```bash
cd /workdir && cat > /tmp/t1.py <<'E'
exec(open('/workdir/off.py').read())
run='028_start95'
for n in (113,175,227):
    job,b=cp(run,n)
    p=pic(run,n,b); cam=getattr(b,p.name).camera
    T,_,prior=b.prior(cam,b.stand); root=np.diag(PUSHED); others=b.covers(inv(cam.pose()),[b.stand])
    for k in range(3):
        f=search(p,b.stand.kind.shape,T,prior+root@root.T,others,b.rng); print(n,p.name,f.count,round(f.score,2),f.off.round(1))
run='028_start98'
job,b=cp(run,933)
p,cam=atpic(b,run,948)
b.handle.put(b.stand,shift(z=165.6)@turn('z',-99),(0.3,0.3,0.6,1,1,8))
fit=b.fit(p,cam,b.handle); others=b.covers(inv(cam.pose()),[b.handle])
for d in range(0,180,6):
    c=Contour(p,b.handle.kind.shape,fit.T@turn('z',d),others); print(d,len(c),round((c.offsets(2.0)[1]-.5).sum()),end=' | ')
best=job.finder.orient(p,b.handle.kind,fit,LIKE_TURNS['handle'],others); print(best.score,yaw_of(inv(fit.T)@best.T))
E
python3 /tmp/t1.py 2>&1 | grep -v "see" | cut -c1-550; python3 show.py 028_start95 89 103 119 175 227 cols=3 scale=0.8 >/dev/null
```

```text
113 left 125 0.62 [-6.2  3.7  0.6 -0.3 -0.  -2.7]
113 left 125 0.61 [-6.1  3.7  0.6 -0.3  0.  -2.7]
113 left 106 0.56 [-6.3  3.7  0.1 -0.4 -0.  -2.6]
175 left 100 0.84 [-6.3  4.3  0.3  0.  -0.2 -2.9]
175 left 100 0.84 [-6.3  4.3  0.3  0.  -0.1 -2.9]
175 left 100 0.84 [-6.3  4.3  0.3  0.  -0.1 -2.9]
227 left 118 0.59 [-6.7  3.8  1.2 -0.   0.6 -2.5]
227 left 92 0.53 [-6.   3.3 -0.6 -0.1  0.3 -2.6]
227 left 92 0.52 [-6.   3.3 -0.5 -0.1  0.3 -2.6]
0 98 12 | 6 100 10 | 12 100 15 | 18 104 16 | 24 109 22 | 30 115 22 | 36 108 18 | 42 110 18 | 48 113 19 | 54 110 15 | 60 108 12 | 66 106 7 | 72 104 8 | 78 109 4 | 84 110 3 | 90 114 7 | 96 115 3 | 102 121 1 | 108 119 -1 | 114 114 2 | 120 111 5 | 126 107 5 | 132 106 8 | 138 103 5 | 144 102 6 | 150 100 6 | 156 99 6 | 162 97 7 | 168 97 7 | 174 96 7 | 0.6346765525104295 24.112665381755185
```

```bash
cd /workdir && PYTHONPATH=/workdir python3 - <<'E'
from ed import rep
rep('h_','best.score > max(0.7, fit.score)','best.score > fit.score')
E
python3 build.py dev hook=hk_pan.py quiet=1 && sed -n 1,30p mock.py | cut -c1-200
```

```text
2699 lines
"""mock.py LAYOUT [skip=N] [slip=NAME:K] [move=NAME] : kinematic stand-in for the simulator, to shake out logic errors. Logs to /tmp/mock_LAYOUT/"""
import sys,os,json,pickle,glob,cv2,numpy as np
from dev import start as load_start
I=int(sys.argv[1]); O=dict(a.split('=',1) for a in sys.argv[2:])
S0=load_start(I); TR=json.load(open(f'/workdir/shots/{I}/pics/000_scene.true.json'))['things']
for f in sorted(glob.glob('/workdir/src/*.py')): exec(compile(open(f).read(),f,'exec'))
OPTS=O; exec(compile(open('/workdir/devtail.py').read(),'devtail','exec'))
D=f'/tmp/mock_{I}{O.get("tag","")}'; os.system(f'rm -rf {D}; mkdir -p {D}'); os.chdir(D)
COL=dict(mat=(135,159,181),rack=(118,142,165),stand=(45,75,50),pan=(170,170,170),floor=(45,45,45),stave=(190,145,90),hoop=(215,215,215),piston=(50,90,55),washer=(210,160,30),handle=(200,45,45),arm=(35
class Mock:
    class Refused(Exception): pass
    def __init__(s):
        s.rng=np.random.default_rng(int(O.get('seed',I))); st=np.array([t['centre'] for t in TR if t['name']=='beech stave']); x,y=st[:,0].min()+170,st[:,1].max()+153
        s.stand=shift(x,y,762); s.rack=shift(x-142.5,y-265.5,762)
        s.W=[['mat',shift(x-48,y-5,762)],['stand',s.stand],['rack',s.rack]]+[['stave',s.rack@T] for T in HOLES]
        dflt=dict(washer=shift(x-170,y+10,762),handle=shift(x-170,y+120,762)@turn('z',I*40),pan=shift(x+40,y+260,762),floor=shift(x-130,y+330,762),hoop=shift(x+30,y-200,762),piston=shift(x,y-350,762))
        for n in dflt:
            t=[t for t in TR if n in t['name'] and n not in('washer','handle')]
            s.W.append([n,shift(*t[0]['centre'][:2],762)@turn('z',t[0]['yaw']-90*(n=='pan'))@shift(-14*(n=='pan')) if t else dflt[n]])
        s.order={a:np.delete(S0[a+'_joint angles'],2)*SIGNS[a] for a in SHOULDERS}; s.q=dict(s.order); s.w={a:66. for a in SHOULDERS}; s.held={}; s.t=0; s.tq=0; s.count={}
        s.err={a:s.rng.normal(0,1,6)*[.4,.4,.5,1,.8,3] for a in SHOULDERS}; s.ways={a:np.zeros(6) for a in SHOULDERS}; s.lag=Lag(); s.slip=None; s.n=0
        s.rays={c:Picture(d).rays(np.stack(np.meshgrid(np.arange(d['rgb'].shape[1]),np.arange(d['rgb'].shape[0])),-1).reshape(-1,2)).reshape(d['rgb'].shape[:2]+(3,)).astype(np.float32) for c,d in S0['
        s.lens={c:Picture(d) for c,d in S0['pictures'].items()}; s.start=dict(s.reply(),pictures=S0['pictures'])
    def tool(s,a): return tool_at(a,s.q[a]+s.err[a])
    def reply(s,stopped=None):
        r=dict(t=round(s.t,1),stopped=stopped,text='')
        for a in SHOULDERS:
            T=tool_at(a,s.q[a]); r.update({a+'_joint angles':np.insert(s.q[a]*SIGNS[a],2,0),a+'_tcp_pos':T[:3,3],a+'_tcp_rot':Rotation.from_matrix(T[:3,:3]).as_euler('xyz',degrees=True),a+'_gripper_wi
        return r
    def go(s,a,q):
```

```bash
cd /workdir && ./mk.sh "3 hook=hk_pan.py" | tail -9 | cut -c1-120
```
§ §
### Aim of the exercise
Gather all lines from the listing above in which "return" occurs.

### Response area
    def tool(s,a): return tool_at(a,s.q[a]+s.err[a])
        return r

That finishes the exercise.